Для ребят не было предусмотрено восхождения на какую-нибудь вершину. И я не помню, чтобы они как-то этого хотели. Но мы участвовали в забросках и провожали группу восходителей на Сахарную голову, несли их груз на подходе к вершине. В тот выход ребята вполне могли представить себе, что такое альпинистские нагрузки. А в остальное время они могли делать то, что им хочется. И я отметила, например, что Сашка «помолодел» лет на пять и резвился, как 12—13-летний мальчишка, сбросив груз всех городских забот. Точно так же, как это делали мы, взрослые, каждый год уезжая в горы.
Я часто удивлялась, почему никто из наших детей не стал заниматься альпинизмом по-настоящему. Наверное, им было достаточно того, что они побывали в горах и увидели все своими глазами и даже познакомились с какими-то альпинистскими навыками. А, может быть это результат того, что они знали о многих случаях аварий в горах и пережили гибель очень близких людей? Но тогда почему они никогда не упрекали нас за нашу безрассудность? Объяснить это они не могут даже сейчас, когда стали уже взрослыми людьми. Но должна признаться — я благодарю судьбу, что мои сыновья не стали альпинистами».
Домой мы вернулись довольные сезоном, в благодушном настроении и полные ярчайших впечатлений от красот Фанских гор и той особой, очень теплой и человечной атмосферы, которую ощущают все приехавшие побродить в этих местах. Не зря же завоевала такую популярность песня Ю. Визбора «Фанские горы» («Я сердце оставил в Фанских горах...»).

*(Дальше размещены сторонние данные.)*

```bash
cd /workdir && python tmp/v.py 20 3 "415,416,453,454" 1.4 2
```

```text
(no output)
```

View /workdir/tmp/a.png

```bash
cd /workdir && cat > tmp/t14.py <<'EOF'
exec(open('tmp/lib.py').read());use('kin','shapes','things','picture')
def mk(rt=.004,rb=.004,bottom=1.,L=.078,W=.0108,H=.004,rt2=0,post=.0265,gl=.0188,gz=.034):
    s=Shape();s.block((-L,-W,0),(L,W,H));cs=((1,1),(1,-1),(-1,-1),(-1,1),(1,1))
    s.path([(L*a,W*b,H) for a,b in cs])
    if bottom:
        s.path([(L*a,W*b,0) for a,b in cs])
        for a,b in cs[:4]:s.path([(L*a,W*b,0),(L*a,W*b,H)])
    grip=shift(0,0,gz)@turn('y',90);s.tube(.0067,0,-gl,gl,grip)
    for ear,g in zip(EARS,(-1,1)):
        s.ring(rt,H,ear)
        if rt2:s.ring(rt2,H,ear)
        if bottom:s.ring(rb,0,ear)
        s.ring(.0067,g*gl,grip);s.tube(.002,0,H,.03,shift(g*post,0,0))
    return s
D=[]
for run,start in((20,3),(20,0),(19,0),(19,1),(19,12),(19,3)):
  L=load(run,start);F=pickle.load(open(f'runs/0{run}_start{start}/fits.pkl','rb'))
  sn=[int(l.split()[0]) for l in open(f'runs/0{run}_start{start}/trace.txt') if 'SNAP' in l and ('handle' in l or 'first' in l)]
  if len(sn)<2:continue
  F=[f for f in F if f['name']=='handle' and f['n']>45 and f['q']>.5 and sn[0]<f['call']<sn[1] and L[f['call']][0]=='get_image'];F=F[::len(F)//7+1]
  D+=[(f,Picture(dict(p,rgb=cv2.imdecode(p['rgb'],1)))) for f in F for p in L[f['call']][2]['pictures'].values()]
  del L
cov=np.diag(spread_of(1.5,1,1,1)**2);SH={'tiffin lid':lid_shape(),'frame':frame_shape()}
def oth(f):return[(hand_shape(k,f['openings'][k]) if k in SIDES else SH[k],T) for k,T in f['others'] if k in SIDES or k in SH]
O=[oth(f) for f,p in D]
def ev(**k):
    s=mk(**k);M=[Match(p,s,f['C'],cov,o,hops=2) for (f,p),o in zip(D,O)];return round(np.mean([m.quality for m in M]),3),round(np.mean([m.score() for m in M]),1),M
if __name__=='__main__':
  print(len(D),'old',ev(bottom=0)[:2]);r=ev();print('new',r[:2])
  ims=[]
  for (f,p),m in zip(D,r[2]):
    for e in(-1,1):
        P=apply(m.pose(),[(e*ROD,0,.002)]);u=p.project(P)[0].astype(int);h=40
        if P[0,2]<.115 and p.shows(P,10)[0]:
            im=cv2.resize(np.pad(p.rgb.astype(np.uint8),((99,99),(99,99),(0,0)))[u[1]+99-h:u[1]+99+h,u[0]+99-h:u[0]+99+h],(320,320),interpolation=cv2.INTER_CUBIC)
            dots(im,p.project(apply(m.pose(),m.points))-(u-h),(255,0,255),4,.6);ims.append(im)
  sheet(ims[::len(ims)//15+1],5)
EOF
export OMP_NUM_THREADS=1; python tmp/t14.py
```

В Москве мы оказались непривычно рано — в десятых числах августа. И у Олега Брагина, и у меня отпуск еще оставался, и мы всерьез настраивались поехать на Кавказ, в Цей, где наши друзья — Олег Куликов и Валя Цетлин работали инструкторами на сборе МГУ. Но все изменилось резко и сразу: утром 14 августа Олег Куликов по телефону сообщил нам, что накануне при восхождении на Дубль-пик разбился насмерть Валя Цетлин. Эта внезапная весть прозвучала как удар судьбы. Поверить в нее было просто невозможно: Дубль-пик — из числа простейших вершин района, и там, на маршруте З категории трудности, не было таких сложных скал, где Валя мог бы сорваться. Ведь скалолазание было его «коньком», и он всегда старался идти первым на ключевых скальных участках во время несравненно более сложных восхождений.
Позднее мы узнали, что Валентин как инструктор спускался последним по крутому, но несложному участку скал на нижней страховке, и в какой-то момент у него из-под ног вырвался камень. Валя на мгновение потерял равновесие и хотел отпрыгнуть в сторону, но его захлестнула страховочная веревка, которую не во время пыталась натянуть страховавшая его девушка. Сорвавшись, Валя пролетел всего несколько метров, мог при этом просто сломать руку или ногу, но упал неудачно, ударившись головой о скалу. В те времена мы ходили без защитных касок (их не производили в нашей стране), и этот удар оказался для него смертельным. Трагическая, нелепая и случайная гибель нашего друга!
Валя ходил с нами, «академиками», больше 10 лет по самым трудным маршрутам. Абсолютно надежный, всегда спокойный и исполненный дружелюбия — его невозможно было не любить. И он нас всех любил как самых близких ему людей. Для каждого гибель Вали была личным горем.
Мне было плохо еще и потому, что мы с Валей очень сблизились весной 1969 г. Это время было непростым для меня по причинам личного характера. Почувствовав мое скверное состояние, Валентин несколько раз приходил ко мне, и мы провели немало часов в откровенных разговорах, обсуждая мои и его дела.